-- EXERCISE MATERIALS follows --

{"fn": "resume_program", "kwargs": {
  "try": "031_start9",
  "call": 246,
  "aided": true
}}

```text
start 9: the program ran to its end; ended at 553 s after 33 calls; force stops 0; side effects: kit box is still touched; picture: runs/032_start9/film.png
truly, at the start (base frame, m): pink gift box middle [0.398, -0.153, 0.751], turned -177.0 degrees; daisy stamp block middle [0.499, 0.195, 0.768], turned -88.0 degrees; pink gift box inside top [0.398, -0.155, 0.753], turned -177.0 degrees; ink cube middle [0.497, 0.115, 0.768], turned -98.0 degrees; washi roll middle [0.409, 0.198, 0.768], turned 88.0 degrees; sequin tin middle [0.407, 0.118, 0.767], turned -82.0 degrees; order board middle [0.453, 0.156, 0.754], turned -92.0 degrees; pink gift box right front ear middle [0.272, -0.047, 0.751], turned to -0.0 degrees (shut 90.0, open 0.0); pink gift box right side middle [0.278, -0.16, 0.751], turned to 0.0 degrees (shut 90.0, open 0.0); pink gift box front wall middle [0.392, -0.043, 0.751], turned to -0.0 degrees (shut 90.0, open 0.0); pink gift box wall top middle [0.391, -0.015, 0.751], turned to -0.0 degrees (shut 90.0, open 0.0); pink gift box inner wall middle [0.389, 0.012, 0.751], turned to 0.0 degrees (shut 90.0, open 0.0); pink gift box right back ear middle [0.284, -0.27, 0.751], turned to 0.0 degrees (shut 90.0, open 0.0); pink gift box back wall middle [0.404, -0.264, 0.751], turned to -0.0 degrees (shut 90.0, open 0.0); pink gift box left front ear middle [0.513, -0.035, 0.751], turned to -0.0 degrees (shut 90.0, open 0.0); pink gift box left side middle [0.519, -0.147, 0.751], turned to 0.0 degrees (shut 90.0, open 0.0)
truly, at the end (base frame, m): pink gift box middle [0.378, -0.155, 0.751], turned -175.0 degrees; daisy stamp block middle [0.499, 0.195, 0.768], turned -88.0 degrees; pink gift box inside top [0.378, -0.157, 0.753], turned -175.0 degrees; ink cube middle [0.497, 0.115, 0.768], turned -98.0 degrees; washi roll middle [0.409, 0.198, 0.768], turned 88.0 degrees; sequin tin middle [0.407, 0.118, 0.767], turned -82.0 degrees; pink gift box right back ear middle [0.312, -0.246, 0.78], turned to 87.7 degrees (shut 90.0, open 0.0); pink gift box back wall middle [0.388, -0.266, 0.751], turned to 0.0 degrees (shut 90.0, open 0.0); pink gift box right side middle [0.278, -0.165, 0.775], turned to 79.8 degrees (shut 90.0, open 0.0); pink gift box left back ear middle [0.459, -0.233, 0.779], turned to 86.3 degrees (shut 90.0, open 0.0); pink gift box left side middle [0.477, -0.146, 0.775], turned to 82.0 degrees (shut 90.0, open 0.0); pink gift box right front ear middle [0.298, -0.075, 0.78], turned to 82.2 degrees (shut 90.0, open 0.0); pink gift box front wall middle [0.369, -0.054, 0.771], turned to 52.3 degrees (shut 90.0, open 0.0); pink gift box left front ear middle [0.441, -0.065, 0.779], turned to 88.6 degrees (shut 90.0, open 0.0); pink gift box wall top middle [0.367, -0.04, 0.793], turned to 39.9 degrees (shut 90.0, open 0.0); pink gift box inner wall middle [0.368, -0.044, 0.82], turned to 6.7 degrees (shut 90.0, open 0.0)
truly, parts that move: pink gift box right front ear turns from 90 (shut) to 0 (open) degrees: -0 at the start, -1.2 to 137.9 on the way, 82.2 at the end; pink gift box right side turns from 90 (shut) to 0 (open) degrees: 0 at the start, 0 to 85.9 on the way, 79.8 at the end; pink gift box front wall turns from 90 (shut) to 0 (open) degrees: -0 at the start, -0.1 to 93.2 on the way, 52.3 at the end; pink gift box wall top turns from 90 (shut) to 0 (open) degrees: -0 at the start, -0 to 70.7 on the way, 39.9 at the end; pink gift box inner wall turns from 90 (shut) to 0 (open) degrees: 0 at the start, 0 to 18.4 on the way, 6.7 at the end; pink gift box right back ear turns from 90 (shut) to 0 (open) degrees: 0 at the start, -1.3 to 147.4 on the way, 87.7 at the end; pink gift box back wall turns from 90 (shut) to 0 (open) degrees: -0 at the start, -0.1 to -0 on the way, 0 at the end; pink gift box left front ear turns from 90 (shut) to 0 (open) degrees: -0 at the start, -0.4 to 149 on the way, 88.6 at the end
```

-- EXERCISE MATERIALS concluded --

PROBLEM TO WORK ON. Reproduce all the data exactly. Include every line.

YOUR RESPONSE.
{"fn": "resume_program", "kwargs": {
  "try": "031_start9",
  "call": 246,
  "aided": true
}}

```text
start 9: the program ran to its end; ended at 553 s after 33 calls; force stops 0; side effects: kit box is still touched; picture: runs/032_start9/film.png
truly, at the start (base frame, m): pink gift box middle [0.398, -0.153, 0.751], turned -177.0 degrees; daisy stamp block middle [0.499, 0.195, 0.768], turned -88.0 degrees; pink gift box inside top [0.398, -0.155, 0.753], turned -177.0 degrees; ink cube middle [0.497, 0.115, 0.768], turned -98.0 degrees; washi roll middle [0.409, 0.198, 0.768], turned 88.0 degrees; sequin tin middle [0.407, 0.118, 0.767], turned -82.0 degrees; order board middle [0.453, 0.156, 0.754], turned -92.0 degrees; pink gift box right front ear middle [0.272, -0.047, 0.751], turned to -0.0 degrees (shut 90.0, open 0.0); pink gift box right side middle [0.278, -0.16, 0.751], turned to 0.0 degrees (shut 90.0, open 0.0); pink gift box front wall middle [0.392, -0.043, 0.751], turned to -0.0 degrees (shut 90.0, open 0.0); pink gift box wall top middle [0.391, -0.015, 0.751], turned to -0.0 degrees (shut 90.0, open 0.0); pink gift box inner wall middle [0.389, 0.012, 0.751], turned to 0.0 degrees (shut 90.0, open 0.0); pink gift box right back ear middle [0.284, -0.27, 0.751], turned to 0.0 degrees (shut 90.0, open 0.0); pink gift box back wall middle [0.404, -0.264, 0.751], turned to -0.0 degrees (shut 90.0, open 0.0); pink gift box left front ear middle [0.513, -0.035, 0.751], turned to -0.0 degrees (shut 90.0, open 0.0); pink gift box left side middle [0.519, -0.147, 0.751], turned to 0.0 degrees (shut 90.0, open 0.0)
truly, at the end (base frame, m): pink gift box middle [0.378, -0.155, 0.751], turned -175.0 degrees; daisy stamp block middle [0.499, 0.195, 0.768], turned -88.0 degrees; pink gift box inside top [0.378, -0.157, 0.753], turned -175.0 degrees; ink cube middle [0.497, 0.115, 0.768], turned -98.0 degrees; washi roll middle [0.409, 0.198, 0.768], turned 88.0 degrees; sequin tin middle [0.407, 0.118, 0.767], turned -82.0 degrees; pink gift box right back ear middle [0.312, -0.246, 0.78], turned to 87.7 degrees (shut 90.0, open 0.0); pink gift box back wall middle [0.388, -0.266, 0.751], turned to 0.0 degrees (shut 90.0, open 0.0); pink gift box right side middle [0.278, -0.165, 0.775], turned to 79.8 degrees (shut 90.0, open 0.0); pink gift box left back ear middle [0.459, -0.233, 0.779], turned to 86.3 degrees (shut 90.0, open 0.0); pink gift box left side middle [0.477, -0.146, 0.775], turned to 82.0 degrees (shut 90.0, open 0.0); pink gift box right front ear middle [0.298, -0.075, 0.78], turned to 82.2 degrees (shut 90.0, open 0.0); pink gift box front wall middle [0.369, -0.054, 0.771], turned to 52.3 degrees (shut 90.0, open 0.0); pink gift box left front ear middle [0.441, -0.065, 0.779], turned to 88.6 degrees (shut 90.0, open 0.0); pink gift box wall top middle [0.367, -0.04, 0.793], turned to 39.9 degrees (shut 90.0, open 0.0); pink gift box inner wall middle [0.368, -0.044, 0.82], turned to 6.7 degrees (shut 90.0, open 0.0)
truly, parts that move: pink gift box right front ear turns from 90 (shut) to 0 (open) degrees: -0 at the start, -1.2 to 137.9 on the way, 82.2 at the end; pink gift box right side turns from 90 (shut) to 0 (open) degrees: 0 at the start, 0 to 85.9 on the way, 79.8 at the end; pink gift box front wall turns from 90 (shut) to 0 (open) degrees: -0 at the start, -0.1 to 93.2 on the way, 52.3 at the end; pink gift box wall top turns from 90 (shut) to 0 (open) degrees: -0 at the start, -0 to 70.7 on the way, 39.9 at the end; pink gift box inner wall turns from 90 (shut) to 0 (open) degrees: 0 at the start, 0 to 18.4 on the way, 6.7 at the end; pink gift box right back ear turns from 90 (shut) to 0 (open) degrees: 0 at the start, -1.3 to 147.4 on the way, 87.7 at the end; pink gift box back wall turns from 90 (shut) to 0 (open) degrees: -0 at the start, -0.1 to -0 on the way, 0 at the end; pink gift box left front ear turns from 90 (shut) to 0 (open) degrees: -0 at the start, -0.4 to 149 on the way, 88.6 at the end
```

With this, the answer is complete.